While the program endorses long-term contraception options because they’re most effective, they let patients know they can choose any birth control method that works for them. There has been some resistance around the promotion of long-acting contraceptives since they have been used in the past as a form of forced sterilization.
It’s clear that long-acting, reversible contraception is 99% effective and helps reduce unplanned pregnancies. I remain committed to ensuring Delaware continues to lead the way in making birth control more affordable and more accessible https://t.co/u0Dkqb2MK0
— Senator Tom Carper (@SenatorCarper) November 14, 2018
Upstream simply wants to let women know they have options to help themselves, and their children lead better lives. Mothers who have unplanned pregnancies tend to give birth when they’re younger, not finish their education, and earn less later in life. And unplanned pregnancies don’t only affect mothers; children whose births are unplanned are more likely to have health complications, be born into poverty, stop their education, and earn less.
The link between poverty and unplanned pregnancies has been made in countries around the world.
But Caitlin Myers, an economics professor at Middlebury College who teaches a course on unplanned parenthood in the US, argues the connection isn’t as direct.

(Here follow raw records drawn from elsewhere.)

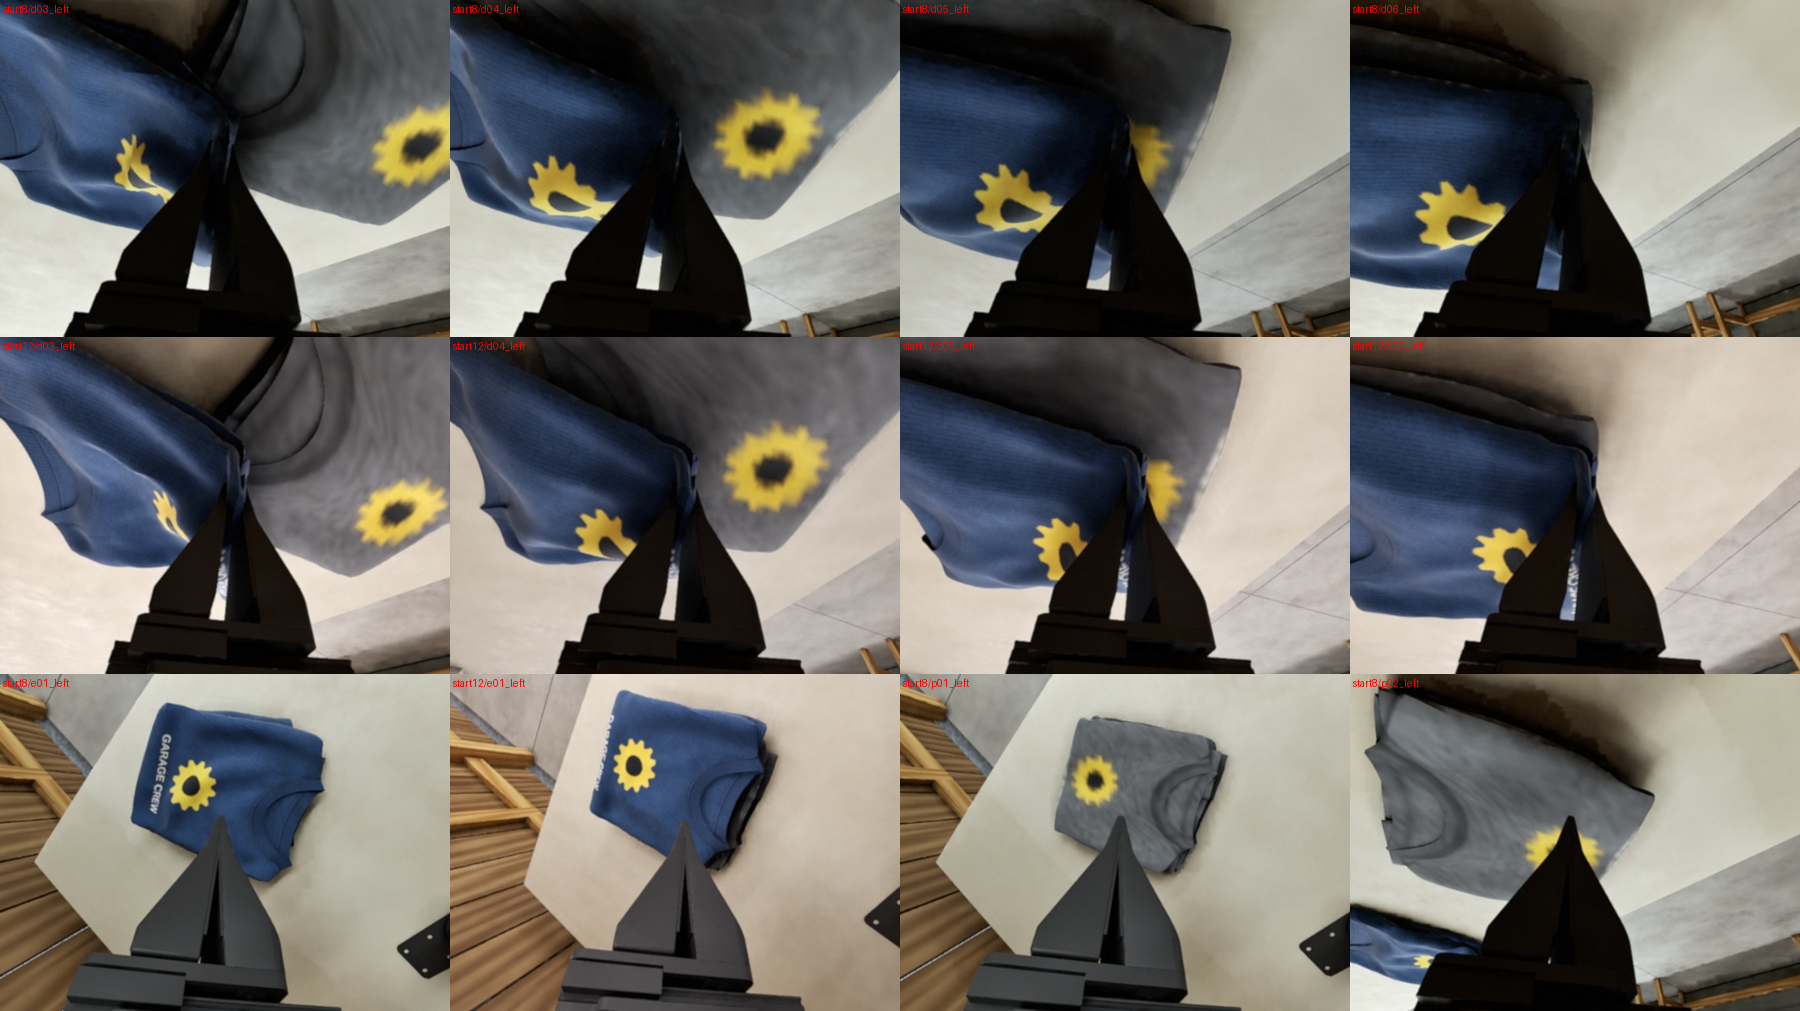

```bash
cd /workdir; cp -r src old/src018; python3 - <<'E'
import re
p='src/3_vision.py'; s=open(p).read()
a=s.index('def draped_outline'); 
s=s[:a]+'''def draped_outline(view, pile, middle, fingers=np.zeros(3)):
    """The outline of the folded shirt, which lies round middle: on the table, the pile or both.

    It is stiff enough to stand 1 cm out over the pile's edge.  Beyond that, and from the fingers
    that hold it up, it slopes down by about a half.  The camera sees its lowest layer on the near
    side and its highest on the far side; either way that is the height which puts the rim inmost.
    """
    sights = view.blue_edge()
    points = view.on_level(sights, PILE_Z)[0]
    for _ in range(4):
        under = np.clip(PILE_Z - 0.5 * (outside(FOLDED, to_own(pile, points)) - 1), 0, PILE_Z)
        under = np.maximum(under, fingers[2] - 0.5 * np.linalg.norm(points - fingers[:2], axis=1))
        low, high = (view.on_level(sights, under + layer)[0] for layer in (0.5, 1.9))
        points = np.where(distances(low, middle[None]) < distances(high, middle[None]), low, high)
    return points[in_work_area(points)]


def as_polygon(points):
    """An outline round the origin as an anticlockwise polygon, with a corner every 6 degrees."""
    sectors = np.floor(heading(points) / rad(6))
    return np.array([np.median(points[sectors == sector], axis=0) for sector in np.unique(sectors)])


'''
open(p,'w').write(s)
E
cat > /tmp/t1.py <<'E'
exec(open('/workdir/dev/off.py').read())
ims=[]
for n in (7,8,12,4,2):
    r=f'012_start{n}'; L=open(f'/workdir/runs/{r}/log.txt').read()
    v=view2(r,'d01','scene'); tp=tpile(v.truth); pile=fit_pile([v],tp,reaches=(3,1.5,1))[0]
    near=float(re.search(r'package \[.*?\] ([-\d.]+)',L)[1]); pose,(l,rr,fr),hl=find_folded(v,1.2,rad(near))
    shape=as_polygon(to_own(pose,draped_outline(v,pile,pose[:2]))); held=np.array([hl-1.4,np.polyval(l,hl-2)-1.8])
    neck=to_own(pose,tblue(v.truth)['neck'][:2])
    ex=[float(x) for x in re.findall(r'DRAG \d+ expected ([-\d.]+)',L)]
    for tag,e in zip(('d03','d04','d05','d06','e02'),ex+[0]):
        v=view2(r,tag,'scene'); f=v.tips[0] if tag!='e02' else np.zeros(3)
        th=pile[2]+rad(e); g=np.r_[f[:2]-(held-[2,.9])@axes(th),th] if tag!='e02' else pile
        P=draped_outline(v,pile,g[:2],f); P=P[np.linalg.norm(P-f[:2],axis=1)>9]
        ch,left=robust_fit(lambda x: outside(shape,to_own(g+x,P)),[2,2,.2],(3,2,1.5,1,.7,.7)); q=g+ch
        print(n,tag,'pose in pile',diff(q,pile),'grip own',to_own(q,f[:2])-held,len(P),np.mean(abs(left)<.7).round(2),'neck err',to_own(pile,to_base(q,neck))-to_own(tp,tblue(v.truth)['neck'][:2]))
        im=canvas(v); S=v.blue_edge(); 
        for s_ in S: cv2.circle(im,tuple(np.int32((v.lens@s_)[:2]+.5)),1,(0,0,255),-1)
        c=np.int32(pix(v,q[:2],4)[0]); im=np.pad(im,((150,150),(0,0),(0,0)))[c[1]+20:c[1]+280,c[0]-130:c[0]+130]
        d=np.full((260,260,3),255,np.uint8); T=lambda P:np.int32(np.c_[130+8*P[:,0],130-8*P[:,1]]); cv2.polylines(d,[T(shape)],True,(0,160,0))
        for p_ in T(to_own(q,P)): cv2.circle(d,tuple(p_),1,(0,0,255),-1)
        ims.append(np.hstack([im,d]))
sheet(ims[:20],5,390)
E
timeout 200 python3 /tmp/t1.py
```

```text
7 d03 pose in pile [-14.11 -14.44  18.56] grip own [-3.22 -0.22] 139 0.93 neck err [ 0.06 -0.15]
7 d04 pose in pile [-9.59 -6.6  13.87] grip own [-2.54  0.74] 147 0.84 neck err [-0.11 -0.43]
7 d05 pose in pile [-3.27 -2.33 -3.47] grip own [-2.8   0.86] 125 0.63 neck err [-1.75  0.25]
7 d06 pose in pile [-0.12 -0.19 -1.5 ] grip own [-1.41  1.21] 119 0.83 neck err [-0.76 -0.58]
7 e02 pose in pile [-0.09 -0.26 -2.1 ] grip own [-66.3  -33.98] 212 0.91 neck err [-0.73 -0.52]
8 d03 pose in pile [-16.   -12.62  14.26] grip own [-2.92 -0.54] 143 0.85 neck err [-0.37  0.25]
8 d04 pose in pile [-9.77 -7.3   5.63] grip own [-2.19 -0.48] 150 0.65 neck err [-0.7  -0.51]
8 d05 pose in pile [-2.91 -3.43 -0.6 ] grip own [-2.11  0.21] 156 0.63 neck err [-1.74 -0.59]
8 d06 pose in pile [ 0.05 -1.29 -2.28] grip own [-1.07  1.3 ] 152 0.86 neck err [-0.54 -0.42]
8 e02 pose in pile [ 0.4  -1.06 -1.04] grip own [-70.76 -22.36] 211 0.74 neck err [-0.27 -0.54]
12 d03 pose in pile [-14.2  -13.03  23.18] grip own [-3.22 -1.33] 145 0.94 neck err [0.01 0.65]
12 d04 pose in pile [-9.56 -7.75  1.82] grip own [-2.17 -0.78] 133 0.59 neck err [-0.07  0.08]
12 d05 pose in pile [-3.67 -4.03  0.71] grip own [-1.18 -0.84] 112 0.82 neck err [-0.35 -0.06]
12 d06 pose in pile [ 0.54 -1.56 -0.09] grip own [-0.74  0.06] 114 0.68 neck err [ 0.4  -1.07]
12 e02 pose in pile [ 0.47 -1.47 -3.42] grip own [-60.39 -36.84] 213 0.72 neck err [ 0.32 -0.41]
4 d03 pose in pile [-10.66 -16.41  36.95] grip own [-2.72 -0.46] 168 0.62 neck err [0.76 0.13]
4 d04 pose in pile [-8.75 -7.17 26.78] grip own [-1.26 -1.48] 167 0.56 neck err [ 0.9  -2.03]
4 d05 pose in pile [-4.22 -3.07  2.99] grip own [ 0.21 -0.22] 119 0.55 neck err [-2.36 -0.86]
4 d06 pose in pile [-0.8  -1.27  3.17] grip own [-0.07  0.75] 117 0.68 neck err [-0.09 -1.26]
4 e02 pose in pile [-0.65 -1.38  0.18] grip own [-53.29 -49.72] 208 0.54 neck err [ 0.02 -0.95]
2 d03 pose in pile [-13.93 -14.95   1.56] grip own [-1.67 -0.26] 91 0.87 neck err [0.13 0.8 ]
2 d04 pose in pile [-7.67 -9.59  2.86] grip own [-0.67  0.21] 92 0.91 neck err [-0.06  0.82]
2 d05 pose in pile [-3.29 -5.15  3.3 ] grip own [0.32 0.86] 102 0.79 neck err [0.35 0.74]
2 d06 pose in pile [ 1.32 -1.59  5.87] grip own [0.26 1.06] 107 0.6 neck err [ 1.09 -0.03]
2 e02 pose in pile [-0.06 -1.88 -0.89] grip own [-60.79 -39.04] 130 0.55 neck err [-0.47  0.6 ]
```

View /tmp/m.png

“To what extent does unintended pregnancy cause bad outcomes versus bad outcomes causing unintended pregnancies? It’s a symptom of poverty, of inequality, of hopelessness about the future,” she told the New York Times.
While some people have opposed Delaware’s contraception push, Dr. Karyl Rattay, Delaware’s director of public health, said the program has been mostly well received.
Other states are now following Delaware’s lead. In 2018, Washington and Massachusetts announced they will work with Upstream to introduce similar initiatives.
“It’s very expensive and very hard to reduce poverty,” Isabel Sawhill, a senior fellow at the Brookings Institution told the New York Times.
“Reducing unplanned births is easy by comparison.”